How does Ni-Cad Battery achieve charging and discharging?

Nickel-Cadmium Battery is a common rechargeable battery, which is widely used in various devices for its good cycle performance and long service life.

1. Basic structure of nickel-cadmium battery
Nickel-cadmium battery is mainly composed of the following parts.
Positive electrode: nickel hydroxide (NiOOH), as an oxidant when the battery is charged.
Negative electrode: cadmium (Cd), as a reducing agent.
Electrolyte: generally potassium hydroxide (KOH) solution, which plays a conductive role.
This structure enables the battery to undergo chemical reactions during the charging and discharging process to achieve energy conversion.

2. Charging process
The charging process is usually divided into several stages.
Initial charging stage: In this stage, the voltage and current of the battery are low, and the current provided by the charger gradually increases. This process is to gradually start the chemical reaction inside the battery to ensure the safety and stability of the battery.
Fast charging stage: In this stage, the voltage of the battery rises, the internal reaction speed accelerates, and the current reaches the highest point.
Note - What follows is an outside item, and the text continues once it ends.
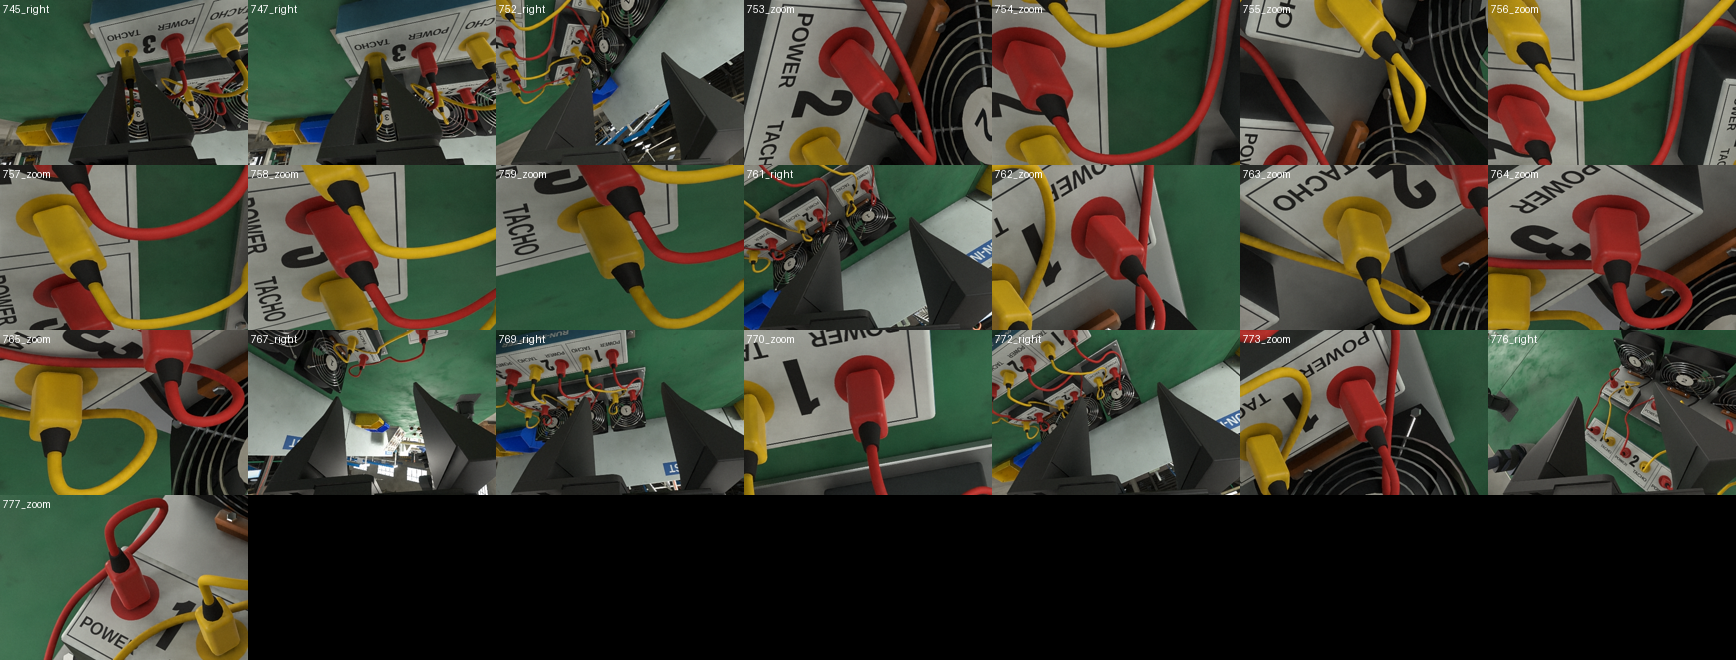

At this time, the charger provides the maximum charging current to the battery for rapid charging. This process usually takes a few hours to more than ten hours, depending on the capacity of the battery and the power of the charger.
Constant voltage charging stage: When the battery is close to full, the charger will automatically reduce the output current to prevent overcharging. During this stage, the battery voltage is maintained at a constant value to further ensure safety.
Charging completion stage: The charger monitors the voltage and temperature of the battery to determine whether the charging is complete. Once the battery reaches the preset charging threshold, the charger will automatically stop charging to prevent overheating or damage.

3. Charging precautions
During the charging process, there are several important precautions.
Avoid overcharging: Overcharging may cause the internal temperature of the battery to be too high, affecting the battery life and even causing safety hazards. Modern chargers are usually equipped with overcharge protection to automatically cut off charging.
Temperature monitoring: High temperature will reduce the charging efficiency of the battery and may cause battery damage. Therefore, it is very important to maintain a suitable temperature for the charging environment.
Choose a suitable charger: Use a charger that matches the battery and ensure that the output current and voltage meet the battery requirements to improve charging efficiency and protect the battery.

4. Charging efficiency and performance
The charging efficiency of nickel-cadmium batteries is usually high, reaching 80%-90%. However, the battery may be affected by the "memory effect" during use, that is, if it is not fully discharged before charging, the available capacity of the battery may decrease. Therefore, regular full discharge and charge cycles are an effective way to maintain battery performance.

The charging process of nickel-cadmium batteries is a complex and sophisticated electrochemical reaction process involving multiple stages and chemical changes. Understanding its charging principle and process will help to better use and maintain nickel-cadmium batteries and extend their service life. With the development of science and technology, although nickel-cadmium batteries are gradually replaced by new batteries, their charging principles still provide us with valuable learning and application experience.